April 24, 2024

A group of industry leaders warned Tuesday that the artificial intelligence technology they are developing could one day pose an existential threat to humanity and should be considered a social risk on par with pandemics and nuclear war.

“Mitigating the risk of AI extinction should be a global priority alongside other societal-scale risks, such as pandemics and nuclear war,” one sentence statement Published by the nonprofit Center for Artificial Intelligence Safety.The open letter was signed by more than 350 executives, researchers and engineers working on AI

Signatories include executives from three leading AI companies: OpenAI CEO Sam Altman; Google DeepMind CEO Demis Hassabis; and Anthropic CEO Dario Amodei.

Geoffrey Hinton and Yoshua Bengio, two of three researchers who were awarded the Turing Award for their pioneering work on neural networks, are generally considered to be The “godfathers” of the modern artificial intelligence movement, they signed the statement along with other prominent researchers in the field. (Yann LeCun, a third Turing Award winner who leads Meta’s AI research efforts, had not signed on as of Tuesday.)

The statement comes amid growing concerns about the potential harms of artificial intelligence. Recent advances in so-called large language models — the type of AI systems used by ChatGPT and other chatbots — have raised concerns that AI could soon be used on a large scale to spread misinformation and propaganda, or that it could Eliminate millions of white collar jobs.
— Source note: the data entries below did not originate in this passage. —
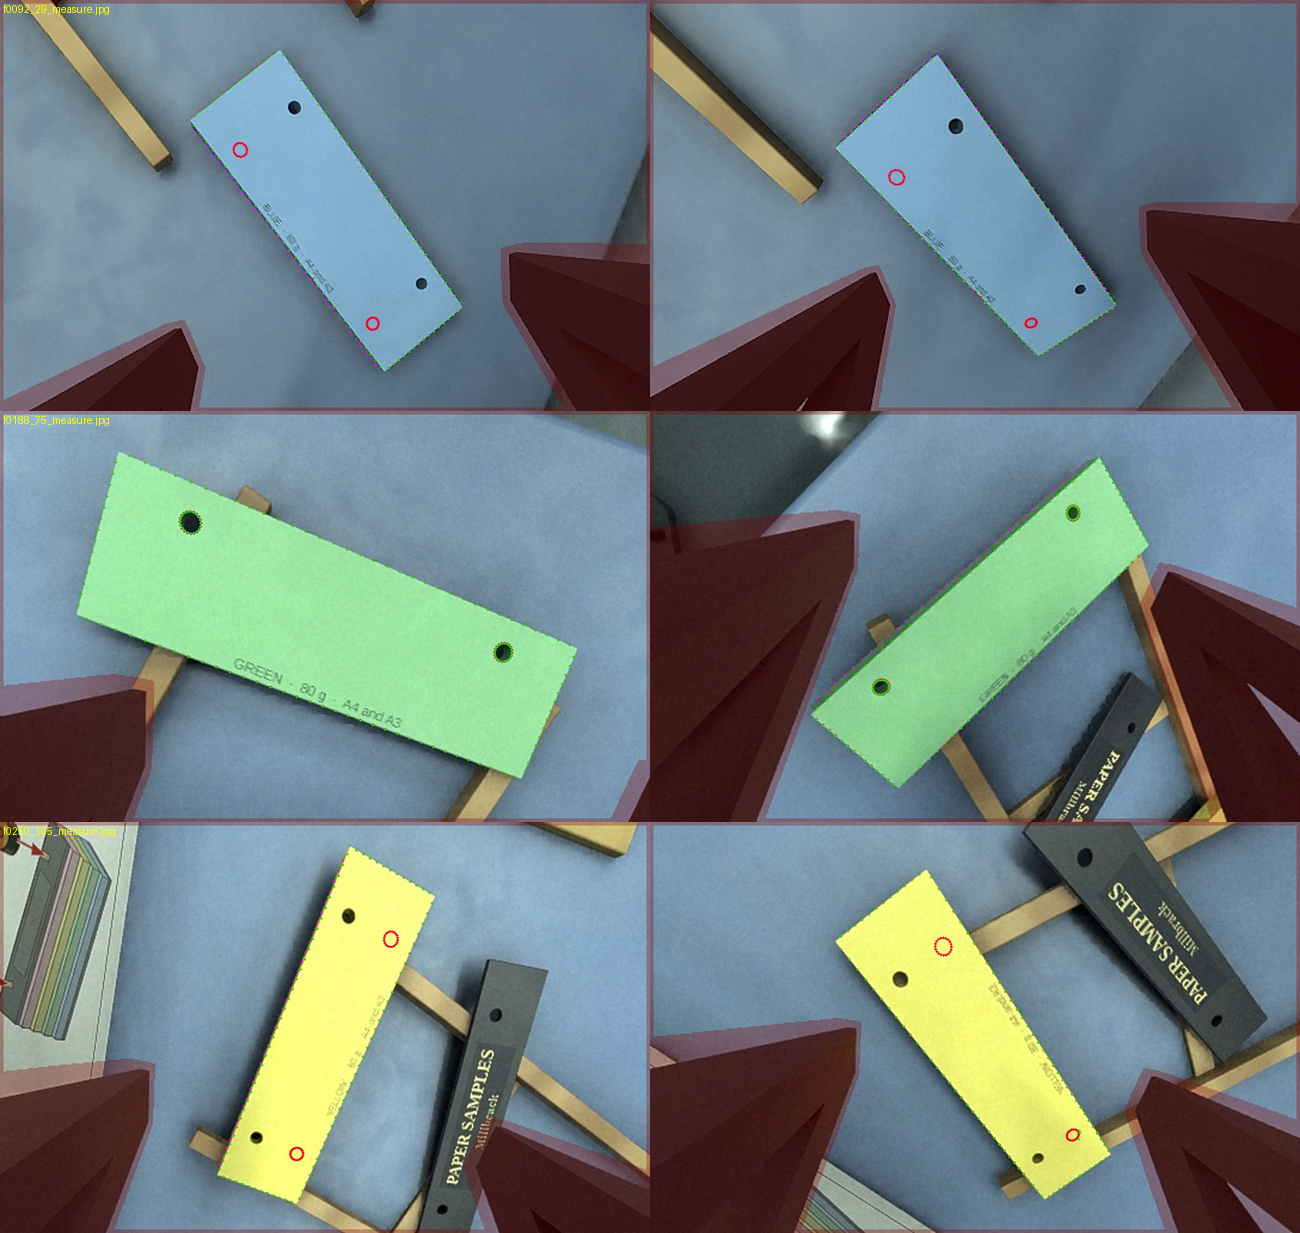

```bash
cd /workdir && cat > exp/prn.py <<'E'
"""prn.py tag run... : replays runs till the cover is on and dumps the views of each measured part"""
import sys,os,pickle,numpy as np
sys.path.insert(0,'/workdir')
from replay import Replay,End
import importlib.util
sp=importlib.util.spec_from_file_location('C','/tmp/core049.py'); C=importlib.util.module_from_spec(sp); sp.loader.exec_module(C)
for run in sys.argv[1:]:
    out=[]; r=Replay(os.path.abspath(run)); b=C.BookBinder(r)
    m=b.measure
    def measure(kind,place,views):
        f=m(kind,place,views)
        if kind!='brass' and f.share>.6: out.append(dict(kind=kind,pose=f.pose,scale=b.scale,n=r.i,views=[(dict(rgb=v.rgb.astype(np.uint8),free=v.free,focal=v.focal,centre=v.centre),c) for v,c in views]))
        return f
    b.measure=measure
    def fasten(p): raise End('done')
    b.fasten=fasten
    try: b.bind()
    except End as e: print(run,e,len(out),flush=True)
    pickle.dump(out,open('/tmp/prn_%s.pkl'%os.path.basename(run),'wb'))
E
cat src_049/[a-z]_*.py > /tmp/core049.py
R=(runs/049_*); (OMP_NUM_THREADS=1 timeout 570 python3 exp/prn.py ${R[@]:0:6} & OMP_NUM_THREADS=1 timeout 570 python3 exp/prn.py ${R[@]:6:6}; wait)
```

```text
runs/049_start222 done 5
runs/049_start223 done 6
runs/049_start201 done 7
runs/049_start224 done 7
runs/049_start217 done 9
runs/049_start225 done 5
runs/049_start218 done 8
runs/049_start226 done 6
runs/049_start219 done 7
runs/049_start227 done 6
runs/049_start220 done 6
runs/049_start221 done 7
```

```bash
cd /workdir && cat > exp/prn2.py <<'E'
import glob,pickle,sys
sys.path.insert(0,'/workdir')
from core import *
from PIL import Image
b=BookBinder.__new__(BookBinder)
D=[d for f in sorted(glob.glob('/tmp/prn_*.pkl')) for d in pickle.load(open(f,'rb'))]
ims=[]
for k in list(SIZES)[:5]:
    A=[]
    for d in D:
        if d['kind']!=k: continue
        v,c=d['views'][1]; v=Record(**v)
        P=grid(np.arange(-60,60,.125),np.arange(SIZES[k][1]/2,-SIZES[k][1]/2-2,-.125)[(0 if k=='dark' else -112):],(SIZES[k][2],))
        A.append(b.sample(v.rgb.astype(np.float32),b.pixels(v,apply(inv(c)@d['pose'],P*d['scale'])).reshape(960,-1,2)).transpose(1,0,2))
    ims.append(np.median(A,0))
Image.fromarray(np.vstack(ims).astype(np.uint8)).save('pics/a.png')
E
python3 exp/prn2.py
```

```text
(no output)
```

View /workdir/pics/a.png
Ultimately, some believe that if nothing is done to slow its progress, AI may become powerful enough that it can cause societal-scale disruption within a few years, though researchers sometimes won’t explain how this will happen .

Many industry leaders share these concerns, putting them in the unusual position of arguing that the technologies they are developing — in many cases, in a frantic race to develop faster than their competitors — will have serious risk and should be subject to stricter regulation.

This month, Mr. Altman, Mr. Hassabis and Mr. Amoudi met with President Biden and Vice President Kamala Harris to discuss AI regulation. In Senate testimony after the meeting, Mr Altman warned that the risks of advanced artificial intelligence systems were serious enough to warrant government intervention and called for regulation of the potential harms of AI.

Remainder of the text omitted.